How does a company create, implement, and manage global processes?

Co-ordination. Teams need to develop a common process approach which regardless of culture speaks the same language i.e. what is the successful customer outcome (SCO)? Figuring out how work gets done and achieves the SCO is key to global process success. Implementation needs a pragmatic approach which acknowledges cultural perspectives. Bringing a strategic multi disciplinary team together led by qualified process leaders familiar with cultural and economic challenge is a starting point. Rolling out that discipline and process approach through geographic teams provides a means to learn and exchange and grow key processes to maturity.

What are the most common challenges associated with global processes?

Getting everyone on the same page.
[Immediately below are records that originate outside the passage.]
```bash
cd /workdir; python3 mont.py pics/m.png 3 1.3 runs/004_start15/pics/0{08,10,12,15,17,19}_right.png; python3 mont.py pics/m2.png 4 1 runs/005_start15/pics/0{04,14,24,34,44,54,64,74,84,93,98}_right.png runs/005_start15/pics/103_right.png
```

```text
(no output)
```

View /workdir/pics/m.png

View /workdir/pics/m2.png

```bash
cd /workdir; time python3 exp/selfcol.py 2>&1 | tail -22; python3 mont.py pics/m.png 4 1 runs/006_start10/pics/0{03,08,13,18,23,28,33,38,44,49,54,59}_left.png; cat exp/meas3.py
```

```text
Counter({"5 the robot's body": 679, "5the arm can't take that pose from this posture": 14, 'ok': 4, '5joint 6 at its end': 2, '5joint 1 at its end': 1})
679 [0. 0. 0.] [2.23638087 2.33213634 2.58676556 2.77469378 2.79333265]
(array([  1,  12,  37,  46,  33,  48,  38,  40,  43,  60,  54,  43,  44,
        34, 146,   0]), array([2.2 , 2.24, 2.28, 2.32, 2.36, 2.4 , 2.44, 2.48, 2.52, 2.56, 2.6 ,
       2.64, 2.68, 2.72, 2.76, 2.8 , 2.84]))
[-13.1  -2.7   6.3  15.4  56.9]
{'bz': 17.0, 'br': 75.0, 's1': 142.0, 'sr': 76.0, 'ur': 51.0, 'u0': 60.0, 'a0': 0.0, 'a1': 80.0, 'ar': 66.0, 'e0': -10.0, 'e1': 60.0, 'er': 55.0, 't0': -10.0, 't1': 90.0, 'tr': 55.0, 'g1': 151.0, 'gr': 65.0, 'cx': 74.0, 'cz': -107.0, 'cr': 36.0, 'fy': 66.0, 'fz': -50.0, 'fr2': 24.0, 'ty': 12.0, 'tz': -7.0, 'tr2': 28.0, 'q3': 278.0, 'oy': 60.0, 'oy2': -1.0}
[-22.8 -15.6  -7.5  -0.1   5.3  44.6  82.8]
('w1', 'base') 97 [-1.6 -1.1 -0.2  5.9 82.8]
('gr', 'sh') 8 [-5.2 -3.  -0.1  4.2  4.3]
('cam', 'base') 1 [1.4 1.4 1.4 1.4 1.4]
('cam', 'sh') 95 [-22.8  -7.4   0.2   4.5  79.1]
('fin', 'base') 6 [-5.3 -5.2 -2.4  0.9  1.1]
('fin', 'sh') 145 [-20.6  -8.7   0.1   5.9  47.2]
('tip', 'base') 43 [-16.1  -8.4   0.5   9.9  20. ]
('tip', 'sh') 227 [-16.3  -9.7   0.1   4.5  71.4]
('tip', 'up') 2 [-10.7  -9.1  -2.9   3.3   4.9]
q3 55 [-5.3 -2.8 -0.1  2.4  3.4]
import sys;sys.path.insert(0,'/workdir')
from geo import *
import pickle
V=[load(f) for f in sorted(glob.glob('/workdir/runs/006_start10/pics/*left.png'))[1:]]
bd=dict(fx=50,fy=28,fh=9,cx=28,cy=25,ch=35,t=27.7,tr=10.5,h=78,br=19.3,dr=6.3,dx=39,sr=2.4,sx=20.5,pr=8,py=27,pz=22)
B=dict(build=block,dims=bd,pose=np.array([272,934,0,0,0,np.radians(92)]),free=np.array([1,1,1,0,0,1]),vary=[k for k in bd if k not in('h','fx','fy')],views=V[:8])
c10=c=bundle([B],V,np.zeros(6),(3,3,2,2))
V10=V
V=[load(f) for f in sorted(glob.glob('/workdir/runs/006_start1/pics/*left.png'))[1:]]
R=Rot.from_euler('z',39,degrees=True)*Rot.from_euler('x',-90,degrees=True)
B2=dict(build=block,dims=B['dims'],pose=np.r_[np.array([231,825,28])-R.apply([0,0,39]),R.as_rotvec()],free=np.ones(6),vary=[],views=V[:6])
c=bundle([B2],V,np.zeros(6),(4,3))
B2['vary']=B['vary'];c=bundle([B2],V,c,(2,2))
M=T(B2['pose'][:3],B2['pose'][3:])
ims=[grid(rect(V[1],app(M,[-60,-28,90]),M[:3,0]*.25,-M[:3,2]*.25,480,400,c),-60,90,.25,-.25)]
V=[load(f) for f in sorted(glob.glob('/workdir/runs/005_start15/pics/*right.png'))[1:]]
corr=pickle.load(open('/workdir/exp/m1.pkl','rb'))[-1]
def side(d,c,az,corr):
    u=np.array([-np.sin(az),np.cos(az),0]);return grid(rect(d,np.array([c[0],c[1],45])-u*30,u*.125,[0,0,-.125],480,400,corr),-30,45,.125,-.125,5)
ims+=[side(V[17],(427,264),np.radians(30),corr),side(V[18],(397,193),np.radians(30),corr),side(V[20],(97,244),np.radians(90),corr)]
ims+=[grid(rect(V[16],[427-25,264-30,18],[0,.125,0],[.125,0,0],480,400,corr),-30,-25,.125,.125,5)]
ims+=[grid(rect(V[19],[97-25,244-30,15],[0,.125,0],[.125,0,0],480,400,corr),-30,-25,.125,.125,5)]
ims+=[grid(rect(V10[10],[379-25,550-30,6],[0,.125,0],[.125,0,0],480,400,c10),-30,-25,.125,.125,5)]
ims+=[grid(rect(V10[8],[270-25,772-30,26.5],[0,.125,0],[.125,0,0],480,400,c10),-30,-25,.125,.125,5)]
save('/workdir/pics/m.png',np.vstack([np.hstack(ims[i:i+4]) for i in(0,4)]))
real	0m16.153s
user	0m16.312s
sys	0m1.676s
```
Even the way we think and speak of processes is different and so developing a common way of looking at work is critical to a successful operation. For instance the ‘collecting the money process’ has a very specific objective however each location may have different custom and practice – how do you ensure a uniform and yet different approach? The underpinning technology that supports a global process can be common, however the business rules that we operate to make sure our endeavour is successful often need to be different.


What is the relationship between global processes and performance improvement?
The relationship is absolute. In the 20th century we may have talked about standardization and conformity. Performance is now much more driven by the capability to act in the moment e.g. a US insurance company has the slogan ‘think global, act local’ which provides both a degree of uniformity and empowers the people locally to act in the best interests of the business – there and then.


Why should the average employee care about global processes?

It is the understanding that there is a framework and common structure to running the business successfully that provides assurance that senior management knows what they are doing and are operating as a team. Process is the way we get work done. It is the way we deliver value to our customers. It’s the way we create profits for our shareholders. This can then be encapsulated in our rewards systems and provide a framework for success, both in process, people, systems and global strategy.

Process Simulation | BPM | Customers – mutually exclusive?

Interesting discussion thread this week on the BP Group LinkedIn is certainly provoking a debate – see http://bit.ly/4Er8N6 for the latest.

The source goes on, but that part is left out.